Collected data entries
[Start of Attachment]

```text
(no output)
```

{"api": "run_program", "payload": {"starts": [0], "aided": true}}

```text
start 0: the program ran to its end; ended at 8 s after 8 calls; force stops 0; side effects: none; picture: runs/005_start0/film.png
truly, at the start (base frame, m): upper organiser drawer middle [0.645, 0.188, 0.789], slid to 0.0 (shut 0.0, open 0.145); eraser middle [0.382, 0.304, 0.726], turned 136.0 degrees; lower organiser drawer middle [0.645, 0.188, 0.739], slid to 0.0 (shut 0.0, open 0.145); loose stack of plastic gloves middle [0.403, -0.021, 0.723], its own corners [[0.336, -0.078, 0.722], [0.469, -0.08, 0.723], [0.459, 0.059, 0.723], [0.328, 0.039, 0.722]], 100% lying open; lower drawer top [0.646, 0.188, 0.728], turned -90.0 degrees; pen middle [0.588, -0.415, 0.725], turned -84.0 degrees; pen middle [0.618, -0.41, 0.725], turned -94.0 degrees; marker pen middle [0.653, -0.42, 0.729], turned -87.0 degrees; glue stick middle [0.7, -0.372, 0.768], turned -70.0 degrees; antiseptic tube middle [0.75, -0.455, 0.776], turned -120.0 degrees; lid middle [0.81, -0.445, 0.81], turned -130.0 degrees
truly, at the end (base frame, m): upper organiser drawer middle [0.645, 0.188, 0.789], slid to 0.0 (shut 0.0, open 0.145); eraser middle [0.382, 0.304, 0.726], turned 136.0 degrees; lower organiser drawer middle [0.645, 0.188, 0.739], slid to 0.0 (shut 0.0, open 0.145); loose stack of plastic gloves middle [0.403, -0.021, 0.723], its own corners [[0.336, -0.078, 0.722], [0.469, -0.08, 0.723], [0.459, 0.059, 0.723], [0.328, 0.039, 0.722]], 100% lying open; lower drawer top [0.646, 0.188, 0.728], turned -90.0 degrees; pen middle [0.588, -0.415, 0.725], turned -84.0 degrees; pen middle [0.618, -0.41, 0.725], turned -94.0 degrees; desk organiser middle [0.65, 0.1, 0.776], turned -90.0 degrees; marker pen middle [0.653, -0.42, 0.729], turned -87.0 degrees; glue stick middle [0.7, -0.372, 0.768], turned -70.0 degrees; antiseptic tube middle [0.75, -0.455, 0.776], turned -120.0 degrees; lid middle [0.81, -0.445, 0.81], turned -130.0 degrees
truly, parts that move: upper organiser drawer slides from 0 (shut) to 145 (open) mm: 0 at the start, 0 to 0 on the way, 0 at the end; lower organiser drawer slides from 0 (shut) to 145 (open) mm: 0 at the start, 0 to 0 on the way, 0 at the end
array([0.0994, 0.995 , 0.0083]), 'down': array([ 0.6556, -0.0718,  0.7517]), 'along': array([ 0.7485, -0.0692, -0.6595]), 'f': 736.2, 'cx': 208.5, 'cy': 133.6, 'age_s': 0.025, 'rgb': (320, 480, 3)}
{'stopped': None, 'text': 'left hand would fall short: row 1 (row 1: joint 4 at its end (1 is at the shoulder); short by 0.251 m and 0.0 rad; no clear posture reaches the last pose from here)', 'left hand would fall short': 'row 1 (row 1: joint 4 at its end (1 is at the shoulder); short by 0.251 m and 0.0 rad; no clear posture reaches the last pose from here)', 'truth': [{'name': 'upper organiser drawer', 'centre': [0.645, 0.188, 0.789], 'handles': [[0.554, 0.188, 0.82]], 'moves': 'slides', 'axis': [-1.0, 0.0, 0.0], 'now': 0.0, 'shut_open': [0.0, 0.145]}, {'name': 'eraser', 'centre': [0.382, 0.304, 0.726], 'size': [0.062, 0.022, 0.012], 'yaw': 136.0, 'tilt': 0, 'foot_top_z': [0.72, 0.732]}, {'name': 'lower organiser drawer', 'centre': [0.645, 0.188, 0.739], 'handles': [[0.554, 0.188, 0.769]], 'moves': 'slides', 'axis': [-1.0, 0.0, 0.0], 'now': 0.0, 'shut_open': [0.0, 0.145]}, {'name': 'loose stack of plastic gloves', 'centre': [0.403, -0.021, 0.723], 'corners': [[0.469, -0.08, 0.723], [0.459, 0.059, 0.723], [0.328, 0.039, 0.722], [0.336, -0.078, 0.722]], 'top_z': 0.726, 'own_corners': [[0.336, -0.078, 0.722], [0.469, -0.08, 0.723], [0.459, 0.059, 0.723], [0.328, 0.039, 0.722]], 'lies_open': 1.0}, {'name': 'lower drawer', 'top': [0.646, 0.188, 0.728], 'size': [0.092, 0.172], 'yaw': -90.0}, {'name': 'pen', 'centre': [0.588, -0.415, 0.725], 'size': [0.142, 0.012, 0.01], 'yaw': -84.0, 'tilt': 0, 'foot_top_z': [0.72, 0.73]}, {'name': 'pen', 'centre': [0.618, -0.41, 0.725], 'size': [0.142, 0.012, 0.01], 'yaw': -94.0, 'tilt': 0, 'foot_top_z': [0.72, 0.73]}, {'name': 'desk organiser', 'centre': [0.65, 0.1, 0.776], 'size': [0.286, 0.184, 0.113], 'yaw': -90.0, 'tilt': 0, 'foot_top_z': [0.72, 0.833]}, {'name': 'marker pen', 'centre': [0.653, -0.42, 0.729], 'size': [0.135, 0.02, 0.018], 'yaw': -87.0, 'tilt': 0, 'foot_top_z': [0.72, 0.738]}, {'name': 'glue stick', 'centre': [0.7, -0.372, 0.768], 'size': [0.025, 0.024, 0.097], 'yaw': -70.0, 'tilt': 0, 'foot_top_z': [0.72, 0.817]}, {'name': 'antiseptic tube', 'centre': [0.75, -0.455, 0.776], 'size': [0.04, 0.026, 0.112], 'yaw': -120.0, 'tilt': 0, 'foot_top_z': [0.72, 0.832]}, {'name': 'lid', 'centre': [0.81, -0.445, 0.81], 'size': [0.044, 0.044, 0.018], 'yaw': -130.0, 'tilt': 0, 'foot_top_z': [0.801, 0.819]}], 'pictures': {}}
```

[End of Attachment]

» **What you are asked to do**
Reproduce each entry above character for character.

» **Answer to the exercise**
```text
(no output)
```

{"api": "run_program", "payload": {"starts": [0], "aided": true}}

```text
start 0: the program ran to its end; ended at 8 s after 8 calls; force stops 0; side effects: none; picture: runs/005_start0/film.png
truly, at the start (base frame, m): upper organiser drawer middle [0.645, 0.188, 0.789], slid to 0.0 (shut 0.0, open 0.145); eraser middle [0.382, 0.304, 0.726], turned 136.0 degrees; lower organiser drawer middle [0.645, 0.188, 0.739], slid to 0.0 (shut 0.0, open 0.145); loose stack of plastic gloves middle [0.403, -0.021, 0.723], its own corners [[0.336, -0.078, 0.722], [0.469, -0.08, 0.723], [0.459, 0.059, 0.723], [0.328, 0.039, 0.722]], 100% lying open; lower drawer top [0.646, 0.188, 0.728], turned -90.0 degrees; pen middle [0.588, -0.415, 0.725], turned -84.0 degrees; pen middle [0.618, -0.41, 0.725], turned -94.0 degrees; marker pen middle [0.653, -0.42, 0.729], turned -87.0 degrees; glue stick middle [0.7, -0.372, 0.768], turned -70.0 degrees; antiseptic tube middle [0.75, -0.455, 0.776], turned -120.0 degrees; lid middle [0.81, -0.445, 0.81], turned -130.0 degrees
truly, at the end (base frame, m): upper organiser drawer middle [0.645, 0.188, 0.789], slid to 0.0 (shut 0.0, open 0.145); eraser middle [0.382, 0.304, 0.726], turned 136.0 degrees; lower organiser drawer middle [0.645, 0.188, 0.739], slid to 0.0 (shut 0.0, open 0.145); loose stack of plastic gloves middle [0.403, -0.021, 0.723], its own corners [[0.336, -0.078, 0.722], [0.469, -0.08, 0.723], [0.459, 0.059, 0.723], [0.328, 0.039, 0.722]], 100% lying open; lower drawer top [0.646, 0.188, 0.728], turned -90.0 degrees; pen middle [0.588, -0.415, 0.725], turned -84.0 degrees; pen middle [0.618, -0.41, 0.725], turned -94.0 degrees; desk organiser middle [0.65, 0.1, 0.776], turned -90.0 degrees; marker pen middle [0.653, -0.42, 0.729], turned -87.0 degrees; glue stick middle [0.7, -0.372, 0.768], turned -70.0 degrees; antiseptic tube middle [0.75, -0.455, 0.776], turned -120.0 degrees; lid middle [0.81, -0.445, 0.81], turned -130.0 degrees
truly, parts that move: upper organiser drawer slides from 0 (shut) to 145 (open) mm: 0 at the start, 0 to 0 on the way, 0 at the end; lower organiser drawer slides from 0 (shut) to 145 (open) mm: 0 at the start, 0 to 0 on the way, 0 at the end
array([0.0994, 0.995 , 0.0083]), 'down': array([ 0.6556, -0.0718,  0.7517]), 'along': array([ 0.7485, -0.0692, -0.6595]), 'f': 736.2, 'cx': 208.5, 'cy': 133.6, 'age_s': 0.025, 'rgb': (320, 480, 3)}
{'stopped': None, 'text': 'left hand would fall short: row 1 (row 1: joint 4 at its end (1 is at the shoulder); short by 0.251 m and 0.0 rad; no clear posture reaches the last pose from here)', 'left hand would fall short': 'row 1 (row 1: joint 4 at its end (1 is at the shoulder); short by 0.251 m and 0.0 rad; no clear posture reaches the last pose from here)', 'truth': [{'name': 'upper organiser drawer', 'centre': [0.645, 0.188, 0.789], 'handles': [[0.554, 0.188, 0.82]], 'moves': 'slides', 'axis': [-1.0, 0.0, 0.0], 'now': 0.0, 'shut_open': [0.0, 0.145]}, {'name': 'eraser', 'centre': [0.382, 0.304, 0.726], 'size': [0.062, 0.022, 0.012], 'yaw': 136.0, 'tilt': 0, 'foot_top_z': [0.72, 0.732]}, {'name': 'lower organiser drawer', 'centre': [0.645, 0.188, 0.739], 'handles': [[0.554, 0.188, 0.769]], 'moves': 'slides', 'axis': [-1.0, 0.0, 0.0], 'now': 0.0, 'shut_open': [0.0, 0.145]}, {'name': 'loose stack of plastic gloves', 'centre': [0.403, -0.021, 0.723], 'corners': [[0.469, -0.08, 0.723], [0.459, 0.059, 0.723], [0.328, 0.039, 0.722], [0.336, -0.078, 0.722]], 'top_z': 0.726, 'own_corners': [[0.336, -0.078, 0.722], [0.469, -0.08, 0.723], [0.459, 0.059, 0.723], [0.328, 0.039, 0.722]], 'lies_open': 1.0}, {'name': 'lower drawer', 'top': [0.646, 0.188, 0.728], 'size': [0.092, 0.172], 'yaw': -90.0}, {'name': 'pen', 'centre': [0.588, -0.415, 0.725], 'size': [0.142, 0.012, 0.01], 'yaw': -84.0, 'tilt': 0, 'foot_top_z': [0.72, 0.73]}, {'name': 'pen', 'centre': [0.618, -0.41, 0.725], 'size': [0.142, 0.012, 0.01], 'yaw': -94.0, 'tilt': 0, 'foot_top_z': [0.72, 0.73]}, {'name': 'desk organiser', 'centre': [0.65, 0.1, 0.776], 'size': [0.286, 0.184, 0.113], 'yaw': -90.0, 'tilt': 0, 'foot_top_z': [0.72, 0.833]}, {'name': 'marker pen', 'centre': [0.653, -0.42, 0.729], 'size': [0.135, 0.02, 0.018], 'yaw': -87.0, 'tilt': 0, 'foot_top_z': [0.72, 0.738]}, {'name': 'glue stick', 'centre': [0.7, -0.372, 0.768], 'size': [0.025, 0.024, 0.097], 'yaw': -70.0, 'tilt': 0, 'foot_top_z': [0.72, 0.817]}, {'name': 'antiseptic tube', 'centre': [0.75, -0.455, 0.776], 'size': [0.04, 0.026, 0.112], 'yaw': -120.0, 'tilt': 0, 'foot_top_z': [0.72, 0.832]}, {'name': 'lid', 'centre': [0.81, -0.445, 0.81], 'size': [0.044, 0.044, 0.018], 'yaw': -130.0, 'tilt': 0, 'foot_top_z': [0.801, 0.819]}], 'pictures': {}}
```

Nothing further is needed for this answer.